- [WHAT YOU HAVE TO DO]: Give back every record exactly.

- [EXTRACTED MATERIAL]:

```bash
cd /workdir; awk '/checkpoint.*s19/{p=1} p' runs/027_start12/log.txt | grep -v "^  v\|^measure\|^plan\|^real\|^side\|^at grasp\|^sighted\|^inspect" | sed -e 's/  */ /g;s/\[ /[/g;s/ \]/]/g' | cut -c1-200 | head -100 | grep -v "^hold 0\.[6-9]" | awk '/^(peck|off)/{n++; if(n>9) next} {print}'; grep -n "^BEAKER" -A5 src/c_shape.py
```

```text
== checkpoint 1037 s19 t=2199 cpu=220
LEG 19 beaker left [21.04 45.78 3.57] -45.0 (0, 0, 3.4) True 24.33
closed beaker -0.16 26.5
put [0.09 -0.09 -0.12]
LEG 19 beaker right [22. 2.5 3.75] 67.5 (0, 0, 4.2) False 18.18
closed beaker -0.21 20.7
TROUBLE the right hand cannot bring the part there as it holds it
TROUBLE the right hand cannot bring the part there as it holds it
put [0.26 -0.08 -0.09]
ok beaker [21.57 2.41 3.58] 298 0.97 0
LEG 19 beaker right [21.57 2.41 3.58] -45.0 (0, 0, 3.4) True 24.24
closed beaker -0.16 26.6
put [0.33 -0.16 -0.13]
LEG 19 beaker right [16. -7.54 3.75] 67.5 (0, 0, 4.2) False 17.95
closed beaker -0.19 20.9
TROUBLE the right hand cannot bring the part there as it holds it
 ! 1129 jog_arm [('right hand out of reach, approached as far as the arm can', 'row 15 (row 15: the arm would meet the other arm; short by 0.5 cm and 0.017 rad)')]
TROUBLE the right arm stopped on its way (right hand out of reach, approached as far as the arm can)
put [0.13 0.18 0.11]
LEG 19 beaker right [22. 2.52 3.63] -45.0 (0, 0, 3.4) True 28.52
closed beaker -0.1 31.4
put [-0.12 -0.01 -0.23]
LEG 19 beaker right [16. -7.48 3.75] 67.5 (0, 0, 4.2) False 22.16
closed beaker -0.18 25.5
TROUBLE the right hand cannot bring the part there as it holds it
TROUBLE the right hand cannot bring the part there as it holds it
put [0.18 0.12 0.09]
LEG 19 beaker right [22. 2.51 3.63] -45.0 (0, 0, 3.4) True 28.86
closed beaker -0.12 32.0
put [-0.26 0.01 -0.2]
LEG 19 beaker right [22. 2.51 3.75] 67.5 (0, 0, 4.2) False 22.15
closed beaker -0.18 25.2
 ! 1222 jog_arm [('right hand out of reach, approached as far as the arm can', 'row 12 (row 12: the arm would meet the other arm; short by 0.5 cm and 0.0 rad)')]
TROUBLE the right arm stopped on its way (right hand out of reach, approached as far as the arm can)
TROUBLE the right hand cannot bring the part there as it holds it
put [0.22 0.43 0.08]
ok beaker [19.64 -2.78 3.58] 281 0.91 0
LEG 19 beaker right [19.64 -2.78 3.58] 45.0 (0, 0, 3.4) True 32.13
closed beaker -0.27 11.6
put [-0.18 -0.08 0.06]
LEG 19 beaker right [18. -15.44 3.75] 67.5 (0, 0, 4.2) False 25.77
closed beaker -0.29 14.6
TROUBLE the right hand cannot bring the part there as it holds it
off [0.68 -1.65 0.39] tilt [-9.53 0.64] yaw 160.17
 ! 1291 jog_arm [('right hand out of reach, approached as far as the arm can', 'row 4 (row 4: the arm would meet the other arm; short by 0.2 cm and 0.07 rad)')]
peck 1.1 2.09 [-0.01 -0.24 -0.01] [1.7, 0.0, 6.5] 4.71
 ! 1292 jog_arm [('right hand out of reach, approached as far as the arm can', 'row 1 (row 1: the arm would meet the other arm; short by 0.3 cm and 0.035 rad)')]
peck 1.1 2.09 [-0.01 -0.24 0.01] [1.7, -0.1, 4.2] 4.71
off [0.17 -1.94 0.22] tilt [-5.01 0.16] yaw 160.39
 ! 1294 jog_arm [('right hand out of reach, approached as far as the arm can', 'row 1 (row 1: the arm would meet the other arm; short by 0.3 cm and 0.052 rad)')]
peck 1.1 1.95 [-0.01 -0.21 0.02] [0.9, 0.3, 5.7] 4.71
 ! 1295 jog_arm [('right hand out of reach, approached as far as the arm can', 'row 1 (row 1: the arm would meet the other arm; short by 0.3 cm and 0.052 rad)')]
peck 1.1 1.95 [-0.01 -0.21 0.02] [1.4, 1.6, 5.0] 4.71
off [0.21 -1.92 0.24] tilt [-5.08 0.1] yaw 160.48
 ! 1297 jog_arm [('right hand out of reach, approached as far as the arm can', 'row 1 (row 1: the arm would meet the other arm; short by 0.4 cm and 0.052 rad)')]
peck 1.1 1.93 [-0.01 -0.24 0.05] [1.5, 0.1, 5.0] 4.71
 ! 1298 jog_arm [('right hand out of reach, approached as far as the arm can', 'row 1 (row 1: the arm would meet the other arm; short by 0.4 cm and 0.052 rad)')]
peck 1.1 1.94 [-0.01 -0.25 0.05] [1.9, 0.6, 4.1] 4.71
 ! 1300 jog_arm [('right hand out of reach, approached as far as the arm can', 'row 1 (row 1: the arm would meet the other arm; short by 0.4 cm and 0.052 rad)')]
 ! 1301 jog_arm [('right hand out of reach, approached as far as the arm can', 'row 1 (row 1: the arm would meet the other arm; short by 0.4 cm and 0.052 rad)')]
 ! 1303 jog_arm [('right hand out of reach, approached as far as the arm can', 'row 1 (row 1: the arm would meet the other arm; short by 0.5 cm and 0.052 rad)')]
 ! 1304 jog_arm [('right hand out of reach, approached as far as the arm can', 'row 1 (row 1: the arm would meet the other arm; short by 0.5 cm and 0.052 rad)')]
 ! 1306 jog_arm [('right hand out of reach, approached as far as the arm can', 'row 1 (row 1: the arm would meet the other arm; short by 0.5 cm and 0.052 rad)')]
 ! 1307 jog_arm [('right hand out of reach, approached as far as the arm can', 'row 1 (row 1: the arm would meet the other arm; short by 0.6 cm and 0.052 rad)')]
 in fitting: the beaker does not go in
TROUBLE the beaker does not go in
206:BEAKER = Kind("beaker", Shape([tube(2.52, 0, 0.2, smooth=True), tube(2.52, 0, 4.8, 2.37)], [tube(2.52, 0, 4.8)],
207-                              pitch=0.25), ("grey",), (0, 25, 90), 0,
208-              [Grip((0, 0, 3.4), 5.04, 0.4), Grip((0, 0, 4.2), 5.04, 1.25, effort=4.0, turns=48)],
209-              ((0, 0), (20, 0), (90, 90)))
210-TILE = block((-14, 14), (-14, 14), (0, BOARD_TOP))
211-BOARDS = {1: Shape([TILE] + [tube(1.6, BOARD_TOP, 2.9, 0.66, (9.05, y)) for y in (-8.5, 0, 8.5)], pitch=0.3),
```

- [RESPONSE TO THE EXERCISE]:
```bash
cd /workdir; awk '/checkpoint.*s19/{p=1} p' runs/027_start12/log.txt | grep -v "^  v\|^measure\|^plan\|^real\|^side\|^at grasp\|^sighted\|^inspect" | sed -e 's/  */ /g;s/\[ /[/g;s/ \]/]/g' | cut -c1-200 | head -100 | grep -v "^hold 0\.[6-9]" | awk '/^(peck|off)/{n++; if(n>9) next} {print}'; grep -n "^BEAKER" -A5 src/c_shape.py
```

```text
== checkpoint 1037 s19 t=2199 cpu=220
LEG 19 beaker left [21.04 45.78 3.57] -45.0 (0, 0, 3.4) True 24.33
closed beaker -0.16 26.5
put [0.09 -0.09 -0.12]
LEG 19 beaker right [22. 2.5 3.75] 67.5 (0, 0, 4.2) False 18.18
closed beaker -0.21 20.7
TROUBLE the right hand cannot bring the part there as it holds it
TROUBLE the right hand cannot bring the part there as it holds it
put [0.26 -0.08 -0.09]
ok beaker [21.57 2.41 3.58] 298 0.97 0
LEG 19 beaker right [21.57 2.41 3.58] -45.0 (0, 0, 3.4) True 24.24
closed beaker -0.16 26.6
put [0.33 -0.16 -0.13]
LEG 19 beaker right [16. -7.54 3.75] 67.5 (0, 0, 4.2) False 17.95
closed beaker -0.19 20.9
TROUBLE the right hand cannot bring the part there as it holds it
 ! 1129 jog_arm [('right hand out of reach, approached as far as the arm can', 'row 15 (row 15: the arm would meet the other arm; short by 0.5 cm and 0.017 rad)')]
TROUBLE the right arm stopped on its way (right hand out of reach, approached as far as the arm can)
put [0.13 0.18 0.11]
LEG 19 beaker right [22. 2.52 3.63] -45.0 (0, 0, 3.4) True 28.52
closed beaker -0.1 31.4
put [-0.12 -0.01 -0.23]
LEG 19 beaker right [16. -7.48 3.75] 67.5 (0, 0, 4.2) False 22.16
closed beaker -0.18 25.5
TROUBLE the right hand cannot bring the part there as it holds it
TROUBLE the right hand cannot bring the part there as it holds it
put [0.18 0.12 0.09]
LEG 19 beaker right [22. 2.51 3.63] -45.0 (0, 0, 3.4) True 28.86
closed beaker -0.12 32.0
put [-0.26 0.01 -0.2]
LEG 19 beaker right [22. 2.51 3.75] 67.5 (0, 0, 4.2) False 22.15
closed beaker -0.18 25.2
 ! 1222 jog_arm [('right hand out of reach, approached as far as the arm can', 'row 12 (row 12: the arm would meet the other arm; short by 0.5 cm and 0.0 rad)')]
TROUBLE the right arm stopped on its way (right hand out of reach, approached as far as the arm can)
TROUBLE the right hand cannot bring the part there as it holds it
put [0.22 0.43 0.08]
ok beaker [19.64 -2.78 3.58] 281 0.91 0
LEG 19 beaker right [19.64 -2.78 3.58] 45.0 (0, 0, 3.4) True 32.13
closed beaker -0.27 11.6
put [-0.18 -0.08 0.06]
LEG 19 beaker right [18. -15.44 3.75] 67.5 (0, 0, 4.2) False 25.77
closed beaker -0.29 14.6
TROUBLE the right hand cannot bring the part there as it holds it
off [0.68 -1.65 0.39] tilt [-9.53 0.64] yaw 160.17
 ! 1291 jog_arm [('right hand out of reach, approached as far as the arm can', 'row 4 (row 4: the arm would meet the other arm; short by 0.2 cm and 0.07 rad)')]
peck 1.1 2.09 [-0.01 -0.24 -0.01] [1.7, 0.0, 6.5] 4.71
 ! 1292 jog_arm [('right hand out of reach, approached as far as the arm can', 'row 1 (row 1: the arm would meet the other arm; short by 0.3 cm and 0.035 rad)')]
peck 1.1 2.09 [-0.01 -0.24 0.01] [1.7, -0.1, 4.2] 4.71
off [0.17 -1.94 0.22] tilt [-5.01 0.16] yaw 160.39
 ! 1294 jog_arm [('right hand out of reach, approached as far as the arm can', 'row 1 (row 1: the arm would meet the other arm; short by 0.3 cm and 0.052 rad)')]
peck 1.1 1.95 [-0.01 -0.21 0.02] [0.9, 0.3, 5.7] 4.71
 ! 1295 jog_arm [('right hand out of reach, approached as far as the arm can', 'row 1 (row 1: the arm would meet the other arm; short by 0.3 cm and 0.052 rad)')]
peck 1.1 1.95 [-0.01 -0.21 0.02] [1.4, 1.6, 5.0] 4.71
off [0.21 -1.92 0.24] tilt [-5.08 0.1] yaw 160.48
 ! 1297 jog_arm [('right hand out of reach, approached as far as the arm can', 'row 1 (row 1: the arm would meet the other arm; short by 0.4 cm and 0.052 rad)')]
peck 1.1 1.93 [-0.01 -0.24 0.05] [1.5, 0.1, 5.0] 4.71
 ! 1298 jog_arm [('right hand out of reach, approached as far as the arm can', 'row 1 (row 1: the arm would meet the other arm; short by 0.4 cm and 0.052 rad)')]
peck 1.1 1.94 [-0.01 -0.25 0.05] [1.9, 0.6, 4.1] 4.71
 ! 1300 jog_arm [('right hand out of reach, approached as far as the arm can', 'row 1 (row 1: the arm would meet the other arm; short by 0.4 cm and 0.052 rad)')]
 ! 1301 jog_arm [('right hand out of reach, approached as far as the arm can', 'row 1 (row 1: the arm would meet the other arm; short by 0.4 cm and 0.052 rad)')]
 ! 1303 jog_arm [('right hand out of reach, approached as far as the arm can', 'row 1 (row 1: the arm would meet the other arm; short by 0.5 cm and 0.052 rad)')]
 ! 1304 jog_arm [('right hand out of reach, approached as far as the arm can', 'row 1 (row 1: the arm would meet the other arm; short by 0.5 cm and 0.052 rad)')]
 ! 1306 jog_arm [('right hand out of reach, approached as far as the arm can', 'row 1 (row 1: the arm would meet the other arm; short by 0.5 cm and 0.052 rad)')]
 ! 1307 jog_arm [('right hand out of reach, approached as far as the arm can', 'row 1 (row 1: the arm would meet the other arm; short by 0.6 cm and 0.052 rad)')]
 in fitting: the beaker does not go in
TROUBLE the beaker does not go in
206:BEAKER = Kind("beaker", Shape([tube(2.52, 0, 0.2, smooth=True), tube(2.52, 0, 4.8, 2.37)], [tube(2.52, 0, 4.8)],
207-                              pitch=0.25), ("grey",), (0, 25, 90), 0,
208-              [Grip((0, 0, 3.4), 5.04, 0.4), Grip((0, 0, 4.2), 5.04, 1.25, effort=4.0, turns=48)],
209-              ((0, 0), (20, 0), (90, 90)))
210-TILE = block((-14, 14), (-14, 14), (0, BOARD_TOP))
211-BOARDS = {1: Shape([TILE] + [tube(1.6, BOARD_TOP, 2.9, 0.66, (9.05, y)) for y in (-8.5, 0, 8.5)], pitch=0.3),
```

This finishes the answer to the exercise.